Briskly written soap with down-to-earth types, mostly without the lachrymose contrivances of Hannah’s previous titles...

Sisters in and out of love.

Meghann Dontess is a high-powered matrimonial lawyer in Seattle who prefers sex with strangers to emotional intimacy: a strategy bound to backfire sooner or later, warns her tough-talking shrink. It’s advice Meghann decides to ignore, along with the memories of her difficult childhood, neglectful mother, and younger sister. Though she managed to reunite Claire with Sam Cavenaugh (her father but not Meghann’s) when her mother abandoned both girls long ago, Meghann still feels guilty that her sister’s life doesn’t measure up, at least on her terms. Never married, Claire ekes out a living running a country campground with her dad and is raising her six-year-old daughter on her own.
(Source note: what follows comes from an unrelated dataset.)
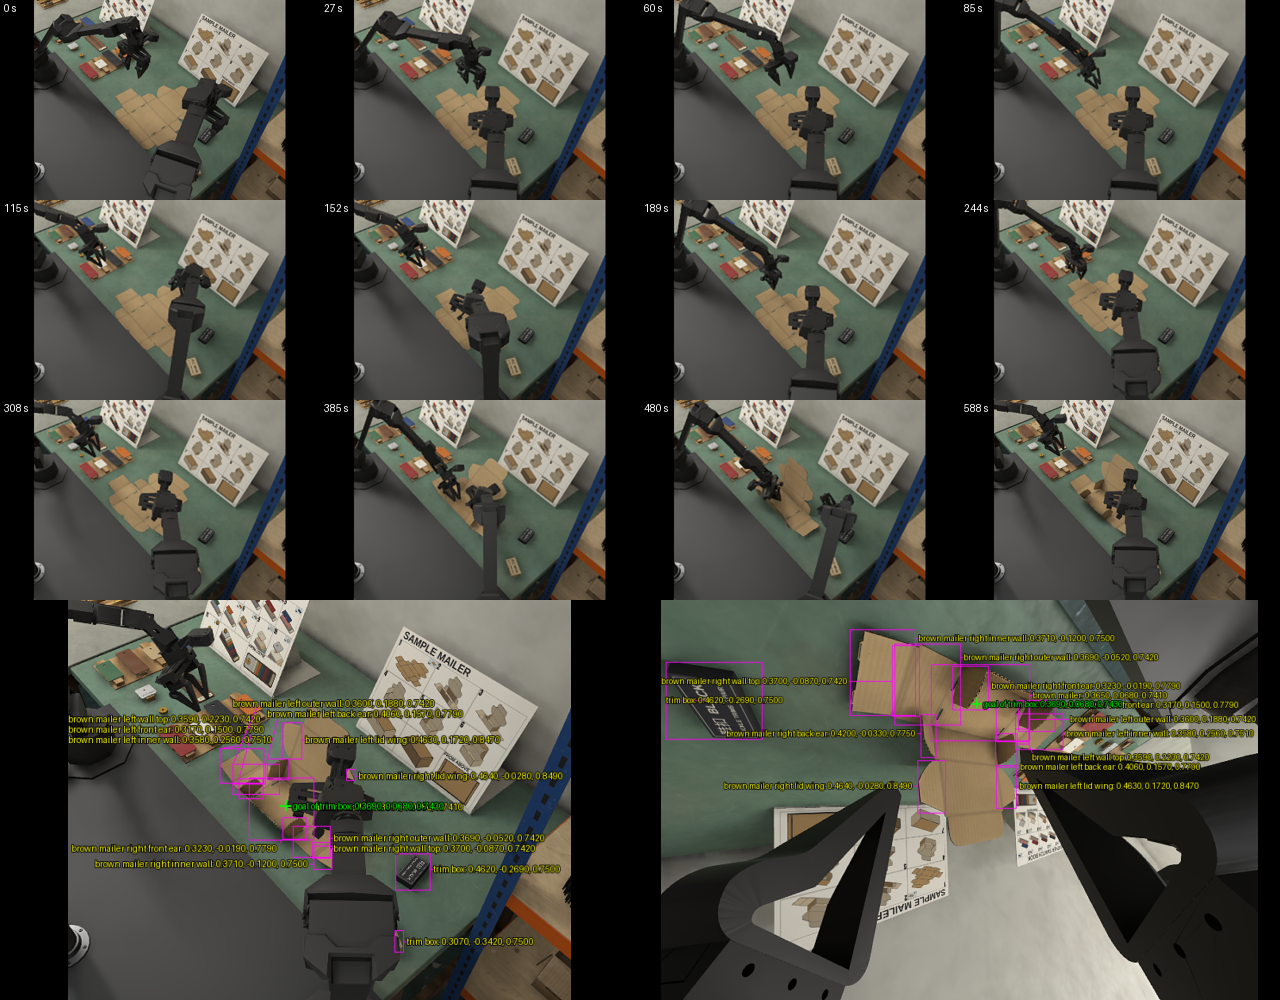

When she falls in love for the first time with an up-and-coming country musician, Meghann is appalled: Bobby Austin is a three-time loser at marriage—how on earth can Claire be so blind? Bobby’s blunt explanation doesn’t exactly satisfy the concerned big sister, who busies herself planning Claire’s dream wedding anyway. And, to relieve the stress, she beds various guys she picks up in bars, including Dr. Joe Wyatt, a neurosurgeon turned homeless drifter after the demise of his beloved wife Diane (whom he euthanized). When Claire’s awful headache turns out to be a kind of brain tumor known among neurologists as a “terminator,” Joe rallies. Turns out that Claire had befriended his wife on her deathbed, and now in turn he must try to save her. Is it too late? Will Meghann find true love at last?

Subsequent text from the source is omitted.